Es findet ein Versuch statt, die unterschiedlichen Wendelsteiner Vereine zu einer Kooperation zu bewegen. „Können wir Wendelsteiner Vereine nicht viel mehr erreichen, wenn wir zusammenspielen?“ meint Yrsa Bettina Baehr. Als Zeichen, dass der TSV Röthenbach allen Vereinen gegenüber aufgeschlossen ist, wird die Zweitmitgliedschaft eingeführt. Im Jahre 2009 wurde diese aber wieder abgeschafft, da von der Kostenstruktur der Zweitmitgliedschaften wenig Effizienz vorhanden war, insbesondere da andere Vereine dieses Angebot ebenfalls nicht mit begleitet haben.
Rainer Würsig wird neuer Ehrenamtsbeauftragter des TSV Röthenbach. In dieser Funktion arbeitet er eng mit der Vorstandschaft zusammen.

Eine neue Abteilung wird gegründet: Traditionelles Bogenschießen

Unter TOP 13 der 5. Sitzung des Vorstandes vom 15. Oktober 2003 wird einstimmig die Gründung der Abteilung Traditionelles Bogenschießen beschlossen. Die kommissarische Führung bis zur endgültigen Bestätigung in der Mitgliederversammlung 2004 wird durch Martin Distel und Bernhard Hölzl wahrgenommen.

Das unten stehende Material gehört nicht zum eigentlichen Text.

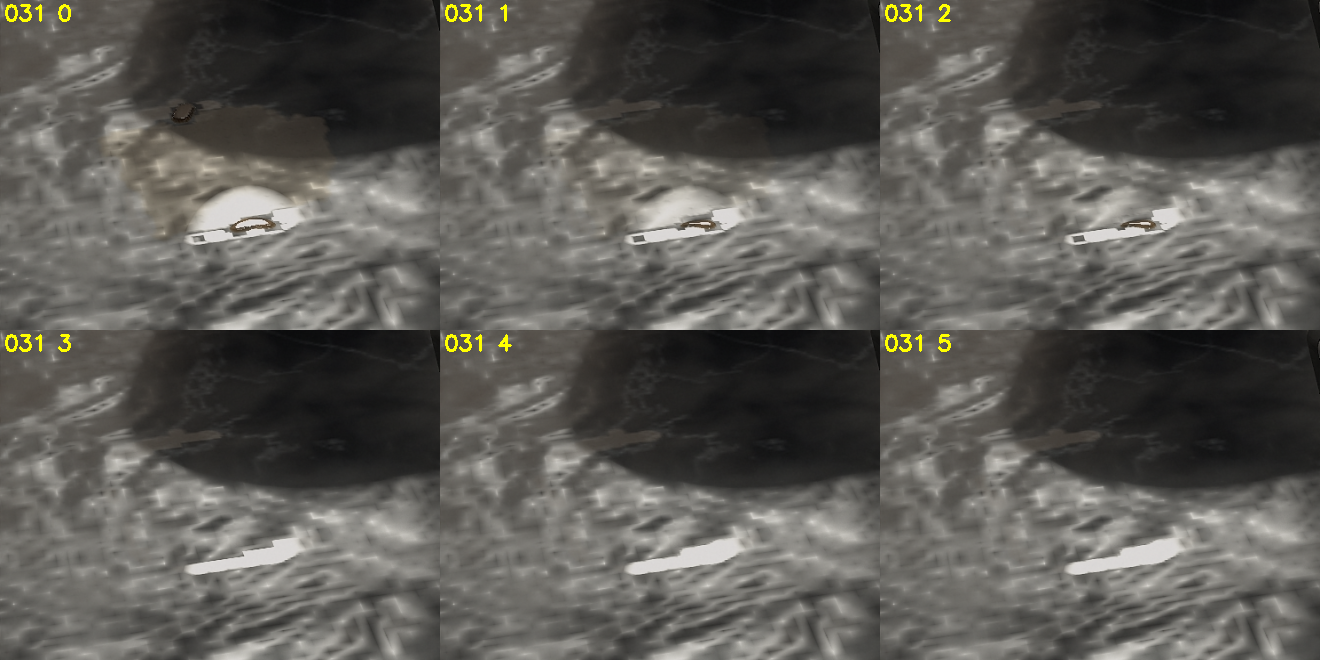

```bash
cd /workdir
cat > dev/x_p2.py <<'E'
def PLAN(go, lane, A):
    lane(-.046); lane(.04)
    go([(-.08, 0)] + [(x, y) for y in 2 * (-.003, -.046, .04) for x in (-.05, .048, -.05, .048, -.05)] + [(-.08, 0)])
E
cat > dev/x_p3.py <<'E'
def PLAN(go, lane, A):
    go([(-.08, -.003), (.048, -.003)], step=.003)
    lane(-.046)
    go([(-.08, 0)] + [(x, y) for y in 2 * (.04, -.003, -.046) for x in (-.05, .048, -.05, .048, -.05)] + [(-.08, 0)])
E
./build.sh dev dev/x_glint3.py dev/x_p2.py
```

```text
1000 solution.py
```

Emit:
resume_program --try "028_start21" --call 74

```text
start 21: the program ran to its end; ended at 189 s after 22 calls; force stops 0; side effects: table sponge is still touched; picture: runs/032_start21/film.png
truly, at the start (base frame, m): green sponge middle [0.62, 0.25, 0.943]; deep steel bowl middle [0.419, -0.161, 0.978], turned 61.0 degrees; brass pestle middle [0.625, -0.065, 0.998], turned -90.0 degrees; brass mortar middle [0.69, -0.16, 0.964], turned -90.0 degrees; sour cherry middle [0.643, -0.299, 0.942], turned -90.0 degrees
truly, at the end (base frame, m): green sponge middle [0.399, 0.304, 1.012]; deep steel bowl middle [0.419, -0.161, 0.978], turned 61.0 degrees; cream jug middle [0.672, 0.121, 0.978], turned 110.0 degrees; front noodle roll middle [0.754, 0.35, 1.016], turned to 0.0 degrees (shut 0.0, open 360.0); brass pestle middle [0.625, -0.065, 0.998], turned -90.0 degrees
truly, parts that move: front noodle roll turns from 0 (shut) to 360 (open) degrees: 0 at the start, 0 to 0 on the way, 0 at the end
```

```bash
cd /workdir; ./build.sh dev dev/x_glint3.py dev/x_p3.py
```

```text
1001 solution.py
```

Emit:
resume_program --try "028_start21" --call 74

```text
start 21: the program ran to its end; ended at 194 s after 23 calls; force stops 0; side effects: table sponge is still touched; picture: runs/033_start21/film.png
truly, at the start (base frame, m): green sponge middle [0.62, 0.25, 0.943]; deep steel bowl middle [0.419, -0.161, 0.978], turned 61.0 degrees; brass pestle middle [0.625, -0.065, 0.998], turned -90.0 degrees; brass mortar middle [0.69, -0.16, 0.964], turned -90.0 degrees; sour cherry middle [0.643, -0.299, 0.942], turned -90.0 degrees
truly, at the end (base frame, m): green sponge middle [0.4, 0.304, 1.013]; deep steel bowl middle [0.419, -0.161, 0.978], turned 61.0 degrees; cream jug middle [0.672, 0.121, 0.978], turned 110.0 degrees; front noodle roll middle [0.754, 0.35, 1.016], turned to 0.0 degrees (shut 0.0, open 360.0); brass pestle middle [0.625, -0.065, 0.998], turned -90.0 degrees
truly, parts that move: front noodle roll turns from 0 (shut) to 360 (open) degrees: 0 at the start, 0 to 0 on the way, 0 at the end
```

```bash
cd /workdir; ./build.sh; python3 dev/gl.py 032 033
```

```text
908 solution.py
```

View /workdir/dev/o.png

Als Sportgelände überlässt der Administrator der Schlüsselfelder Familienstiftung, Baron Hans-Karl Kreß von Kressenstein, großzügigerweise die “alte Sandgrube” an der Radwiese den Bogenschützen. Im Lauf der folgenden Jahre wird diese Abteilung anwachsen und zu einer tragenden Säule des TSV werden.

Endlich hat der Verein seit dem 5. November 2003 wieder eine neue Vereinsjugendleiterin: Heike Wendelsberger. Ihre Aufgabe ist unter anderem die Vertretung der Interessen der Sportjugend in der Vorstandschaft.
Die Fußballabteilung ist auch dieses Jahr wieder mit einer Bude des Vereins erfolgreich am Wendelsteiner Weihnachtsmarkt vertreten.
Am 20.12.2003 findet in den Wolfgangstuben die alljährliche Weihnachtsfeier mit Stars der „Comödie Fürth“ und dem fränkischen Mundartkünstler Maximilian Kerner statt.